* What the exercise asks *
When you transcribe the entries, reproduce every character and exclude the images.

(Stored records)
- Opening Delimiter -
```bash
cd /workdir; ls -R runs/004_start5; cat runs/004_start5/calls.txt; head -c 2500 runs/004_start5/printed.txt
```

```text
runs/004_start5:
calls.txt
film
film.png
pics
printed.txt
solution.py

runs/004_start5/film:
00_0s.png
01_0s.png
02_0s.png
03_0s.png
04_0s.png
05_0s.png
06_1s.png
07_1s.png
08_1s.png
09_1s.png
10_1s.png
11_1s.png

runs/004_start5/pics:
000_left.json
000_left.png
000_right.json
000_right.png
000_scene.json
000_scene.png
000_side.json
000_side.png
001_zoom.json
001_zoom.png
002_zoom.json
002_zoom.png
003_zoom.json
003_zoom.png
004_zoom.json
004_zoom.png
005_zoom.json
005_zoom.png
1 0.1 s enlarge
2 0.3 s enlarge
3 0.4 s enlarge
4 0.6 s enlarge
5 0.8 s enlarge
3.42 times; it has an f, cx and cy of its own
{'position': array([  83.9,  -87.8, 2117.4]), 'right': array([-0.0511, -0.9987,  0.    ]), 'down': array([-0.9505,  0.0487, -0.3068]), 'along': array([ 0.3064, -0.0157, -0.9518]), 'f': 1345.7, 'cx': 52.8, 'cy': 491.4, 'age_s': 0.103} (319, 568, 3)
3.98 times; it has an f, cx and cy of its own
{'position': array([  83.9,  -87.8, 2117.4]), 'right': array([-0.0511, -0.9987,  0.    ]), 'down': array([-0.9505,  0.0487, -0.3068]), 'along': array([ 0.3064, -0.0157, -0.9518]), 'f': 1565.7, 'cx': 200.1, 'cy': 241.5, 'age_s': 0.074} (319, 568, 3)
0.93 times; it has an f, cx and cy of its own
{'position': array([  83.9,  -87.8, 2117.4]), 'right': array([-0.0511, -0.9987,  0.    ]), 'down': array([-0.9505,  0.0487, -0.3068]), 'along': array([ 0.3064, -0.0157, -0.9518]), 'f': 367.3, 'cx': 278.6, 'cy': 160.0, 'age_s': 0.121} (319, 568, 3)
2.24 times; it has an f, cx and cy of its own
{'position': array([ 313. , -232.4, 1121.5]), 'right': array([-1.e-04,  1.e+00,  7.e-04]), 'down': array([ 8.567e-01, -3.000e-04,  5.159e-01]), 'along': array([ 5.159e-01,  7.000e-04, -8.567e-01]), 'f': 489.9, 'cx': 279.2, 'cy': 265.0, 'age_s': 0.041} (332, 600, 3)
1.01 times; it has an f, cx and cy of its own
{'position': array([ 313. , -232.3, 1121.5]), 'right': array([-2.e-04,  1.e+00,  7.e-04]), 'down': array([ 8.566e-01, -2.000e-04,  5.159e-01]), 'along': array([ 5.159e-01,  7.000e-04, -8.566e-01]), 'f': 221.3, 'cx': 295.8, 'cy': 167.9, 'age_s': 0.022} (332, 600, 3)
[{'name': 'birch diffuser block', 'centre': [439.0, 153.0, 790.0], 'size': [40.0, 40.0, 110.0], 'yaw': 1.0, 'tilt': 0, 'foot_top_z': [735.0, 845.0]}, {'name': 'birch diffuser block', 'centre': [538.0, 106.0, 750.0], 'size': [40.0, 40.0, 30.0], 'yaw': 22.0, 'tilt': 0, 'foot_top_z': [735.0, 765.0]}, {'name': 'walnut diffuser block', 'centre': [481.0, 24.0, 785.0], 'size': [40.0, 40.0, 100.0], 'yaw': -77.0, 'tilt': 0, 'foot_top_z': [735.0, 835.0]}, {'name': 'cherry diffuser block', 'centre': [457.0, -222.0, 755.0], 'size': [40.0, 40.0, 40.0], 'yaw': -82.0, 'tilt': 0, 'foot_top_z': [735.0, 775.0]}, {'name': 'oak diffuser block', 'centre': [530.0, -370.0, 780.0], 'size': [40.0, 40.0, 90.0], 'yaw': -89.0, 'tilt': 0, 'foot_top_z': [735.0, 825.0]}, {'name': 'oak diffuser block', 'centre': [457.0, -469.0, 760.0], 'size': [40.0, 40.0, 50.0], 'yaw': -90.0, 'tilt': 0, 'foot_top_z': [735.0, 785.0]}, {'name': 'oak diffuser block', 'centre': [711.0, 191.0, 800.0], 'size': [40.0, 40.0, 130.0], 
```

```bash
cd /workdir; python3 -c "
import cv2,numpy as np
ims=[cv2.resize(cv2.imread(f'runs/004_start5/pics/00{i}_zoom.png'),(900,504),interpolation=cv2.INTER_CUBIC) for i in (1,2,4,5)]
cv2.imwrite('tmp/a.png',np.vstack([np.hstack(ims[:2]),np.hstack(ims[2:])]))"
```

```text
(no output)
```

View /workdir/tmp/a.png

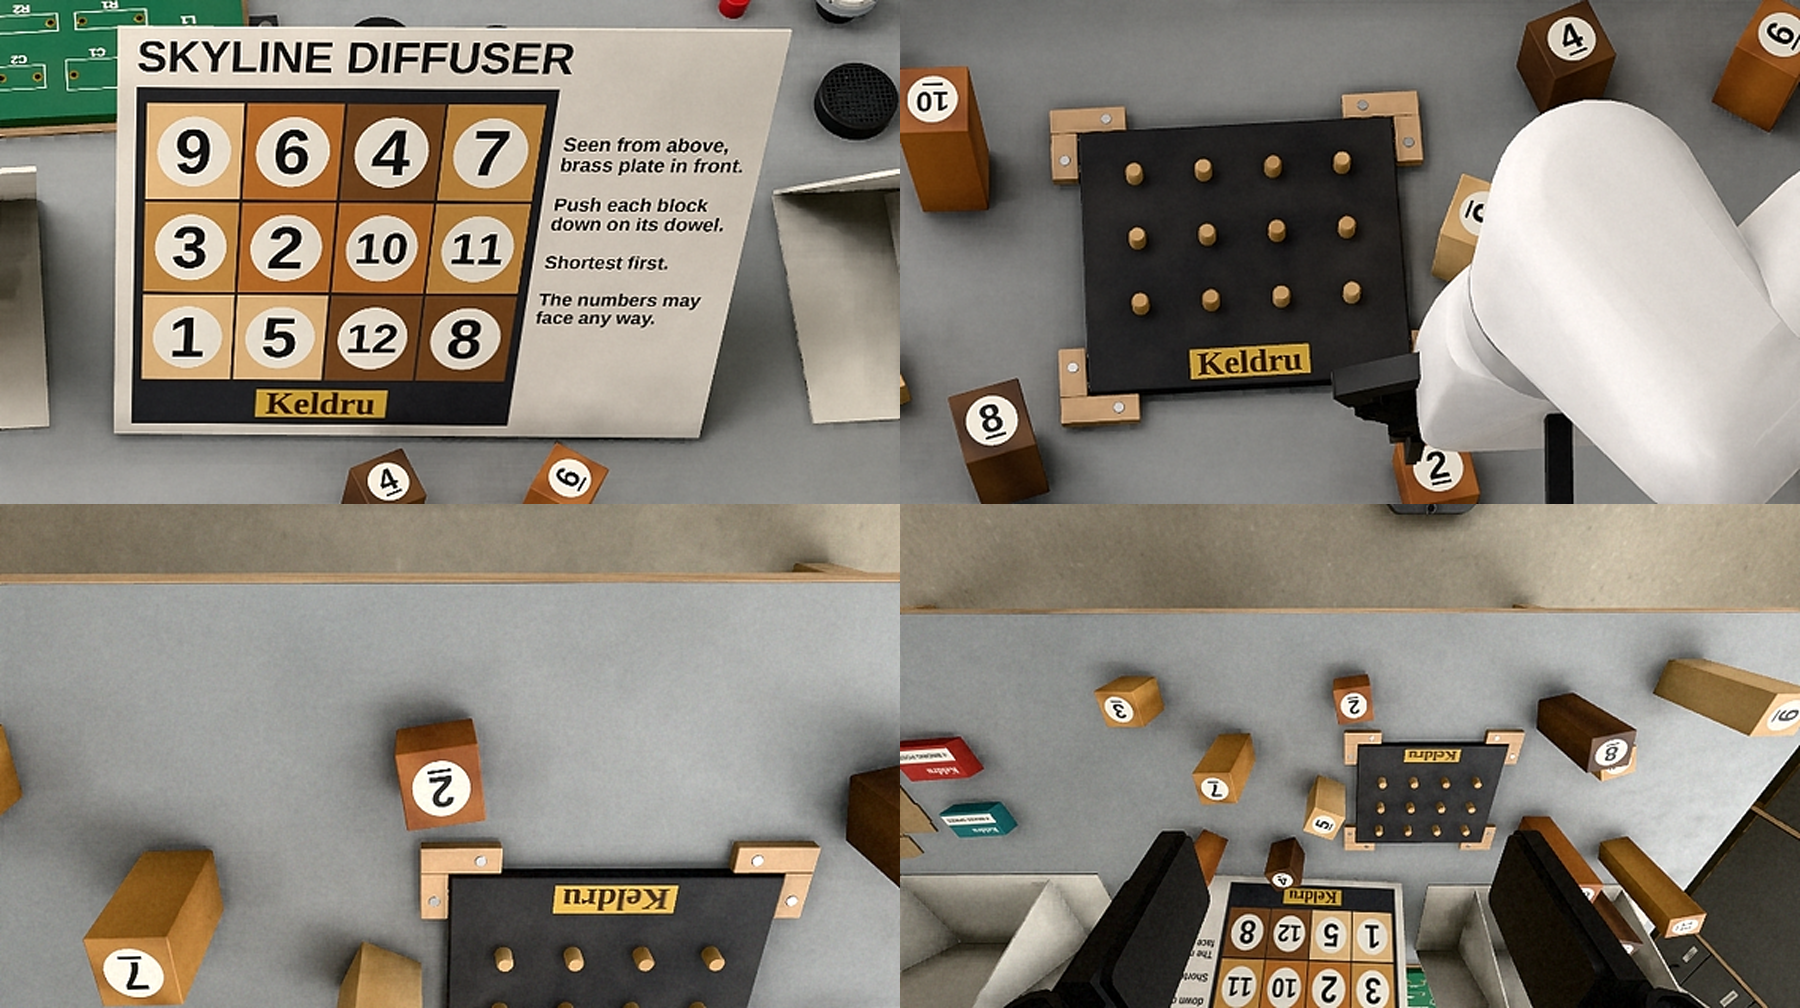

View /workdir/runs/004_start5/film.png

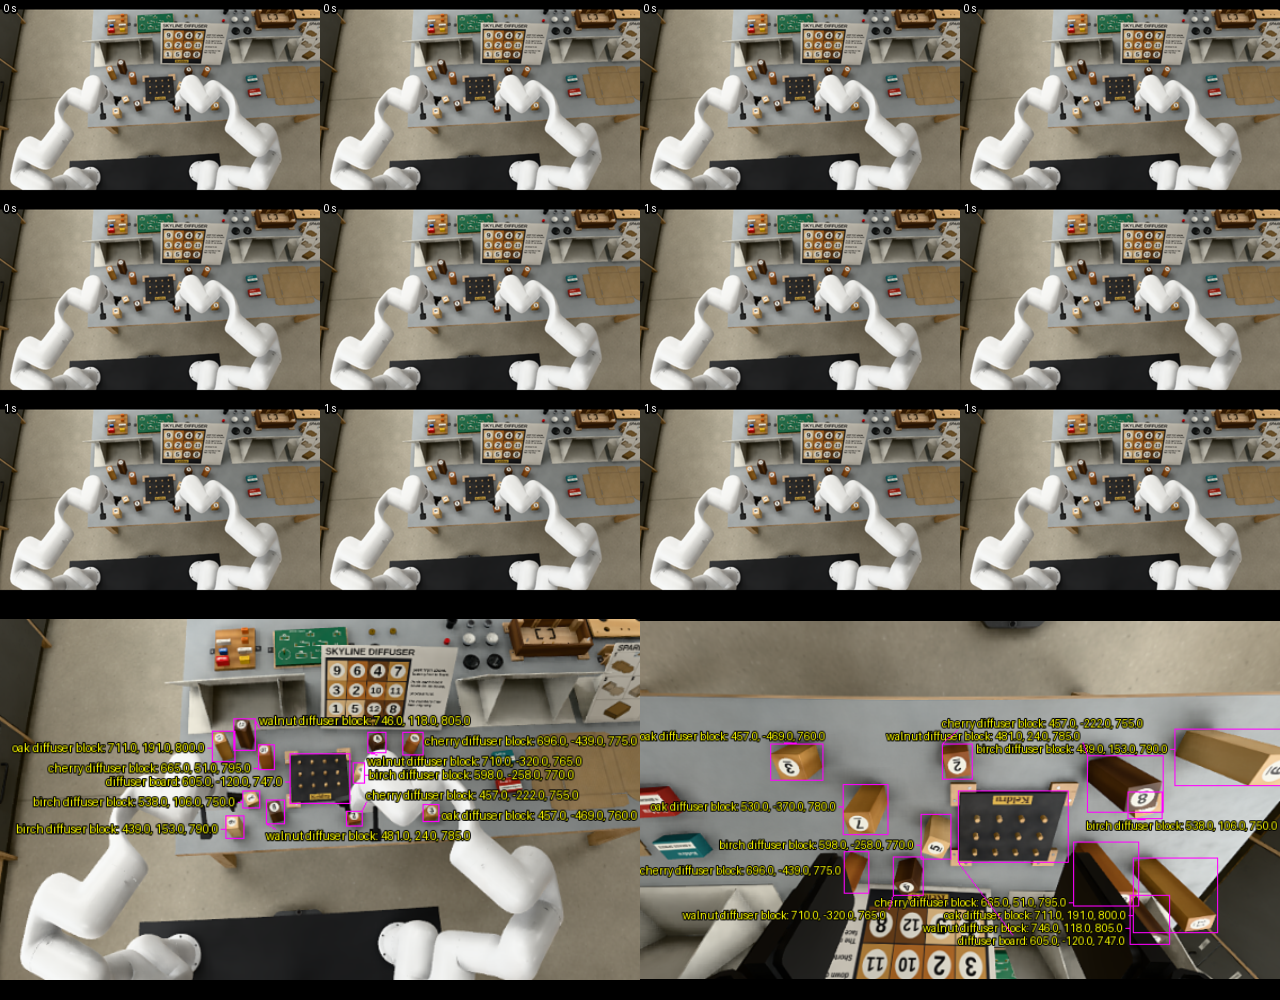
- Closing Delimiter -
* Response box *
```bash
cd /workdir; ls -R runs/004_start5; cat runs/004_start5/calls.txt; head -c 2500 runs/004_start5/printed.txt
```

```text
runs/004_start5:
calls.txt
film
film.png
pics
printed.txt
solution.py

runs/004_start5/film:
00_0s.png
01_0s.png
02_0s.png
03_0s.png
04_0s.png
05_0s.png
06_1s.png
07_1s.png
08_1s.png
09_1s.png
10_1s.png
11_1s.png

runs/004_start5/pics:
000_left.json
000_left.png
000_right.json
000_right.png
000_scene.json
000_scene.png
000_side.json
000_side.png
001_zoom.json
001_zoom.png
002_zoom.json
002_zoom.png
003_zoom.json
003_zoom.png
004_zoom.json
004_zoom.png
005_zoom.json
005_zoom.png
1 0.1 s enlarge
2 0.3 s enlarge
3 0.4 s enlarge
4 0.6 s enlarge
5 0.8 s enlarge
3.42 times; it has an f, cx and cy of its own
{'position': array([  83.9,  -87.8, 2117.4]), 'right': array([-0.0511, -0.9987,  0.    ]), 'down': array([-0.9505,  0.0487, -0.3068]), 'along': array([ 0.3064, -0.0157, -0.9518]), 'f': 1345.7, 'cx': 52.8, 'cy': 491.4, 'age_s': 0.103} (319, 568, 3)
3.98 times; it has an f, cx and cy of its own
{'position': array([  83.9,  -87.8, 2117.4]), 'right': array([-0.0511, -0.9987,  0.    ]), 'down': array([-0.9505,  0.0487, -0.3068]), 'along': array([ 0.3064, -0.0157, -0.9518]), 'f': 1565.7, 'cx': 200.1, 'cy': 241.5, 'age_s': 0.074} (319, 568, 3)
0.93 times; it has an f, cx and cy of its own
{'position': array([  83.9,  -87.8, 2117.4]), 'right': array([-0.0511, -0.9987,  0.    ]), 'down': array([-0.9505,  0.0487, -0.3068]), 'along': array([ 0.3064, -0.0157, -0.9518]), 'f': 367.3, 'cx': 278.6, 'cy': 160.0, 'age_s': 0.121} (319, 568, 3)
2.24 times; it has an f, cx and cy of its own
{'position': array([ 313. , -232.4, 1121.5]), 'right': array([-1.e-04,  1.e+00,  7.e-04]), 'down': array([ 8.567e-01, -3.000e-04,  5.159e-01]), 'along': array([ 5.159e-01,  7.000e-04, -8.567e-01]), 'f': 489.9, 'cx': 279.2, 'cy': 265.0, 'age_s': 0.041} (332, 600, 3)
1.01 times; it has an f, cx and cy of its own
{'position': array([ 313. , -232.3, 1121.5]), 'right': array([-2.e-04,  1.e+00,  7.e-04]), 'down': array([ 8.566e-01, -2.000e-04,  5.159e-01]), 'along': array([ 5.159e-01,  7.000e-04, -8.566e-01]), 'f': 221.3, 'cx': 295.8, 'cy': 167.9, 'age_s': 0.022} (332, 600, 3)
[{'name': 'birch diffuser block', 'centre': [439.0, 153.0, 790.0], 'size': [40.0, 40.0, 110.0], 'yaw': 1.0, 'tilt': 0, 'foot_top_z': [735.0, 845.0]}, {'name': 'birch diffuser block', 'centre': [538.0, 106.0, 750.0], 'size': [40.0, 40.0, 30.0], 'yaw': 22.0, 'tilt': 0, 'foot_top_z': [735.0, 765.0]}, {'name': 'walnut diffuser block', 'centre': [481.0, 24.0, 785.0], 'size': [40.0, 40.0, 100.0], 'yaw': -77.0, 'tilt': 0, 'foot_top_z': [735.0, 835.0]}, {'name': 'cherry diffuser block', 'centre': [457.0, -222.0, 755.0], 'size': [40.0, 40.0, 40.0], 'yaw': -82.0, 'tilt': 0, 'foot_top_z': [735.0, 775.0]}, {'name': 'oak diffuser block', 'centre': [530.0, -370.0, 780.0], 'size': [40.0, 40.0, 90.0], 'yaw': -89.0, 'tilt': 0, 'foot_top_z': [735.0, 825.0]}, {'name': 'oak diffuser block', 'centre': [457.0, -469.0, 760.0], 'size': [40.0, 40.0, 50.0], 'yaw': -90.0, 'tilt': 0, 'foot_top_z': [735.0, 785.0]}, {'name': 'oak diffuser block', 'centre': [711.0, 191.0, 800.0], 'size': [40.0, 40.0, 130.0], 
```

```bash
cd /workdir; python3 -c "
import cv2,numpy as np
ims=[cv2.resize(cv2.imread(f'runs/004_start5/pics/00{i}_zoom.png'),(900,504),interpolation=cv2.INTER_CUBIC) for i in (1,2,4,5)]
cv2.imwrite('tmp/a.png',np.vstack([np.hstack(ims[:2]),np.hstack(ims[2:])]))"
```

```text
(no output)
```

View /workdir/tmp/a.png


View /workdir/runs/004_start5/film.png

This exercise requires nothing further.